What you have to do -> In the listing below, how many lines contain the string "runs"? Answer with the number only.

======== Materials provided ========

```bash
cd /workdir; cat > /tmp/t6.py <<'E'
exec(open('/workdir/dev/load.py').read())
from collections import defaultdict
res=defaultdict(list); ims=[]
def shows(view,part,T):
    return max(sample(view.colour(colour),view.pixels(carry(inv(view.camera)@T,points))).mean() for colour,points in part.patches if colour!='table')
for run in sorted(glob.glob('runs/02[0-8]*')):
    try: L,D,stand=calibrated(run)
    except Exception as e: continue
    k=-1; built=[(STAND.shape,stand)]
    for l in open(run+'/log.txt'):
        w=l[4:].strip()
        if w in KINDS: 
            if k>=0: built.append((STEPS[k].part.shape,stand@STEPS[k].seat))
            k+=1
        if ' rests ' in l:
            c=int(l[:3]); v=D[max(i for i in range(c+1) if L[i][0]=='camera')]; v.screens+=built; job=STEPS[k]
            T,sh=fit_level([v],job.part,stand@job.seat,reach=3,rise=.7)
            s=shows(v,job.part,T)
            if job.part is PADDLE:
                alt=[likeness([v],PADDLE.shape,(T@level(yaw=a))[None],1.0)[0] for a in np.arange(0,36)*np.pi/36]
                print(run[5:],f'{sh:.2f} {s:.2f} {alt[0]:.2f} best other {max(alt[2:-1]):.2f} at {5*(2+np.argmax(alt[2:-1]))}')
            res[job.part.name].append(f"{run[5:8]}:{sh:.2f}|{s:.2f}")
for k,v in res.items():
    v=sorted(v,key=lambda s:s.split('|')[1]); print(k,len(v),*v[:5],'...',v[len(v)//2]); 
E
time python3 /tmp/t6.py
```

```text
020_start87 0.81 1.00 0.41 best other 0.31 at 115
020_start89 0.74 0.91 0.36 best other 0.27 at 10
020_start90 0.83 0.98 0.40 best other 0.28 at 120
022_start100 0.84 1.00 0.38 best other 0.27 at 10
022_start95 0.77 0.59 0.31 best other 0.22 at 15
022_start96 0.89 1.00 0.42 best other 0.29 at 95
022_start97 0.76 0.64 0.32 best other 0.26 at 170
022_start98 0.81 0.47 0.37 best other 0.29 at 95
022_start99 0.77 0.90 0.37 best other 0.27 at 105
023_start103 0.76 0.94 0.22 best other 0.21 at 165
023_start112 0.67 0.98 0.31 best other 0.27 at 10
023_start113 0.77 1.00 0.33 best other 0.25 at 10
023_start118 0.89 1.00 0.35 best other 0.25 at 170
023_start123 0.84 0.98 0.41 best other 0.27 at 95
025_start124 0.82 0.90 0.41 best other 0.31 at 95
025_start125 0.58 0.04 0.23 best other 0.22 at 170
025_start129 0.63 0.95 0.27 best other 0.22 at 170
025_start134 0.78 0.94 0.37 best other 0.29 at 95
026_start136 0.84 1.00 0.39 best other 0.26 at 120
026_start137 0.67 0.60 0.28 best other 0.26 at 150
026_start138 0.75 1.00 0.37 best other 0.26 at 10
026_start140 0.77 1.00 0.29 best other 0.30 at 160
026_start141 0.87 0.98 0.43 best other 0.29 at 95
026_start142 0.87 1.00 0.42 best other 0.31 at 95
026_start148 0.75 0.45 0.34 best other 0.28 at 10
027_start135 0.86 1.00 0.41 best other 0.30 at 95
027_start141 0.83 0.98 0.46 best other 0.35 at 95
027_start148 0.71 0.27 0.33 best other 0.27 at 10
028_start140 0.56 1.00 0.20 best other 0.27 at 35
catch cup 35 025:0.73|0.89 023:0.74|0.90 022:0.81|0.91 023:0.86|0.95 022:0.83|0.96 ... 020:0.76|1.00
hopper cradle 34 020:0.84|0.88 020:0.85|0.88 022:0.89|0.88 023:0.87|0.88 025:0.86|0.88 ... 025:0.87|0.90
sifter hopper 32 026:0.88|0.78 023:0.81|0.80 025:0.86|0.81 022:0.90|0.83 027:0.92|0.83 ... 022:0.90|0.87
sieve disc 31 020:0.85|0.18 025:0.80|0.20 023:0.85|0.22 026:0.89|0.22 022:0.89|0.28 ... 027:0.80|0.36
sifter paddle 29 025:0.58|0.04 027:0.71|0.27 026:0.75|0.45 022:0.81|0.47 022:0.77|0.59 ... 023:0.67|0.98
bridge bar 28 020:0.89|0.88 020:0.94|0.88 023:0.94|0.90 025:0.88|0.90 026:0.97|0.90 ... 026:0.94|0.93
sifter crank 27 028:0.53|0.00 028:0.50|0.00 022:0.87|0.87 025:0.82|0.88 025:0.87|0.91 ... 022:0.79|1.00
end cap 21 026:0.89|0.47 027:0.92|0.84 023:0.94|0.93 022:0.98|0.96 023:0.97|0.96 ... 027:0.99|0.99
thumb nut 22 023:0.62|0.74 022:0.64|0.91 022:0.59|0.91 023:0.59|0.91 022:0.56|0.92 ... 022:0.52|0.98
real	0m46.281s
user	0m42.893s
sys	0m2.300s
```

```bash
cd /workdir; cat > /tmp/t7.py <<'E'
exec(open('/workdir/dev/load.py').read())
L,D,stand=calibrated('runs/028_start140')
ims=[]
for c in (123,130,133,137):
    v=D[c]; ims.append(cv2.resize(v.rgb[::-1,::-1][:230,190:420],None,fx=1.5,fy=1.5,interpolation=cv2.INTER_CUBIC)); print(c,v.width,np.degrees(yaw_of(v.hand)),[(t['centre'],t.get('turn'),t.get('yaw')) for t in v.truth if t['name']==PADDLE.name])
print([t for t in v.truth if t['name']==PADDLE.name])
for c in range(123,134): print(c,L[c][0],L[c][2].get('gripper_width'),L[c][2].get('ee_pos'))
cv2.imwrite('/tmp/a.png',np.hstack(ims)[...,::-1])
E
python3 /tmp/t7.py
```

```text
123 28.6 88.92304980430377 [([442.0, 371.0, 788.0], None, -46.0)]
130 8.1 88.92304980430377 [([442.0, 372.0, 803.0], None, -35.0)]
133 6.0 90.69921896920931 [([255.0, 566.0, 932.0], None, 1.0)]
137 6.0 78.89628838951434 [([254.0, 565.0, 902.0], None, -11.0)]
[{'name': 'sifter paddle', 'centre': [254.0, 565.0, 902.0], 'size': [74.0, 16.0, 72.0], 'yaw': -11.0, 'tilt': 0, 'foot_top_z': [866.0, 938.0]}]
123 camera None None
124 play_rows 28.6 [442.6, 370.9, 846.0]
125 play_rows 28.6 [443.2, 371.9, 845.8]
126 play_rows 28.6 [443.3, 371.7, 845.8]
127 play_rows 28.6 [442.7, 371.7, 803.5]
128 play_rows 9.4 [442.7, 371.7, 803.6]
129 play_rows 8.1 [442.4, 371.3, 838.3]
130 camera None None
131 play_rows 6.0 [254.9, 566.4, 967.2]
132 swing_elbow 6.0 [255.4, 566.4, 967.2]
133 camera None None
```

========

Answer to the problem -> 2